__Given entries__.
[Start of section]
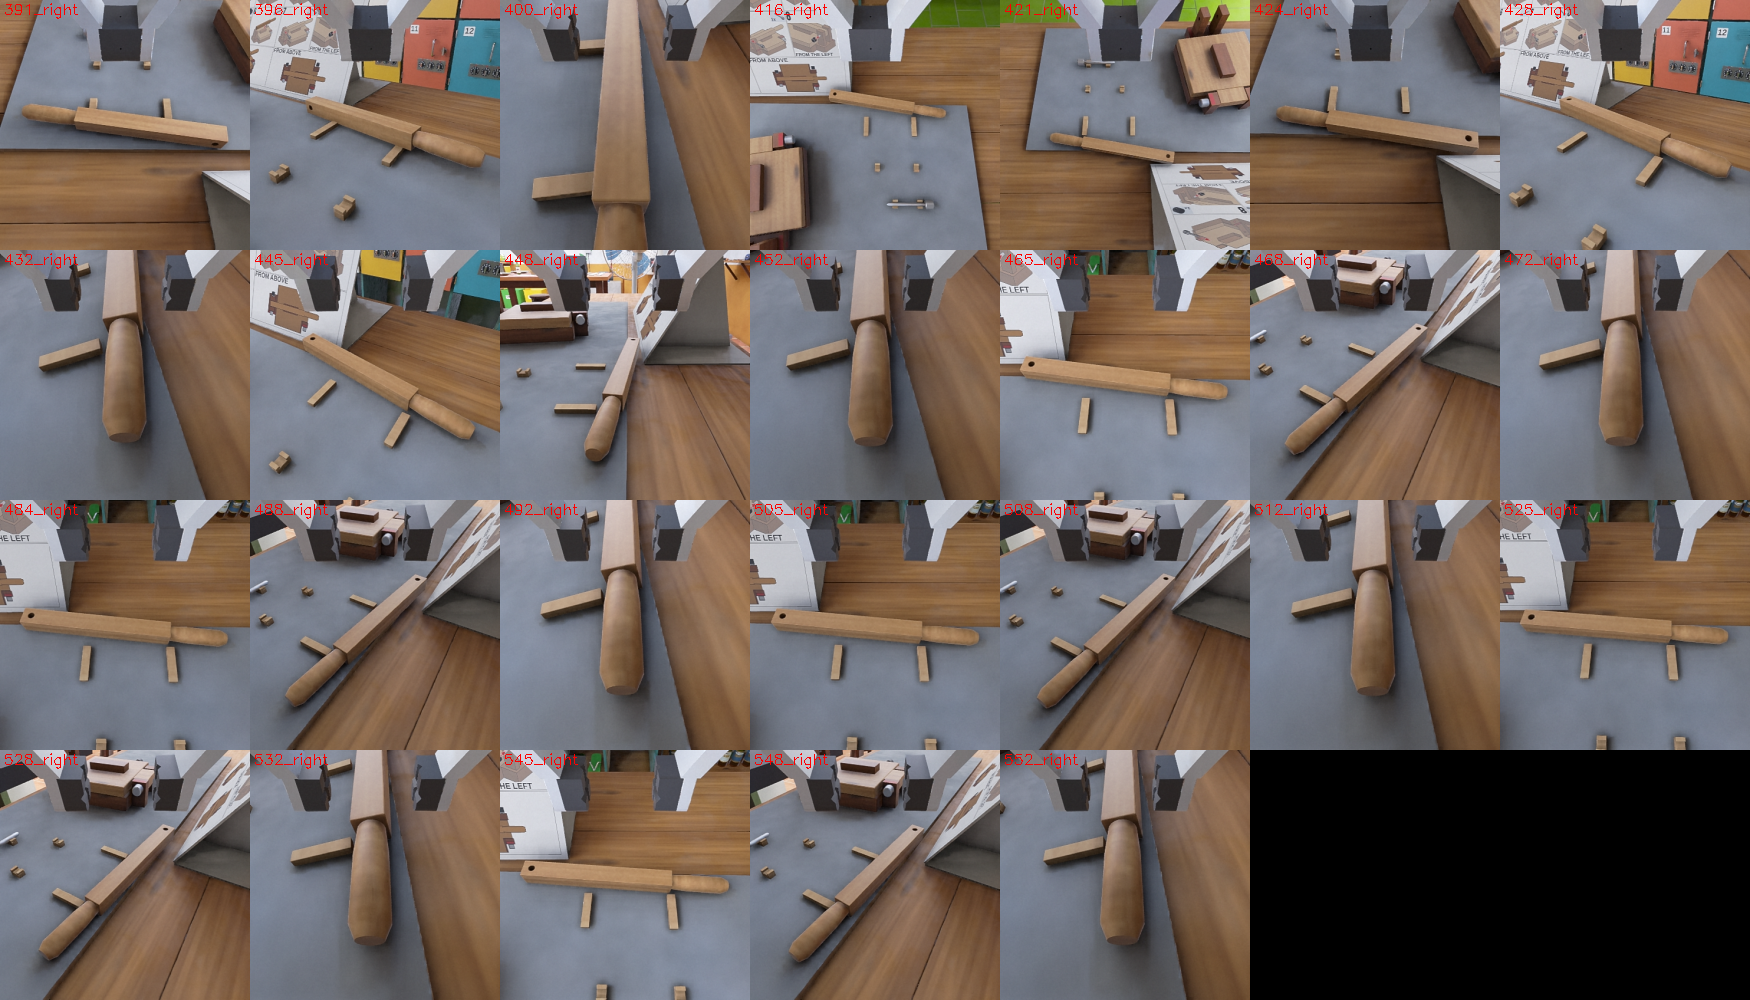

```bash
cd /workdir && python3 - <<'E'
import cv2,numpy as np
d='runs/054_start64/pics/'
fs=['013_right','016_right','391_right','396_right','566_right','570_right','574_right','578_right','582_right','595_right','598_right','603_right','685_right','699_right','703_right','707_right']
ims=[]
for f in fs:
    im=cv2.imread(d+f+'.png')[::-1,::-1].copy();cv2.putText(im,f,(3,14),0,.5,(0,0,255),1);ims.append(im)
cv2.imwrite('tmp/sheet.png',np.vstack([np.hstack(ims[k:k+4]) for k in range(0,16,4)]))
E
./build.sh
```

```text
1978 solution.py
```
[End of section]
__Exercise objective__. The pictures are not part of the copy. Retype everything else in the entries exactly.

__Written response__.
```bash
cd /workdir && python3 - <<'E'
import cv2,numpy as np
d='runs/054_start64/pics/'
fs=['013_right','016_right','391_right','396_right','566_right','570_right','574_right','578_right','582_right','595_right','598_right','603_right','685_right','699_right','703_right','707_right']
ims=[]
for f in fs:
    im=cv2.imread(d+f+'.png')[::-1,::-1].copy();cv2.putText(im,f,(3,14),0,.5,(0,0,255),1);ims.append(im)
cv2.imwrite('tmp/sheet.png',np.vstack([np.hstack(ims[k:k+4]) for k in range(0,16,4)]))
E
./build.sh
```

```text
1978 solution.py
```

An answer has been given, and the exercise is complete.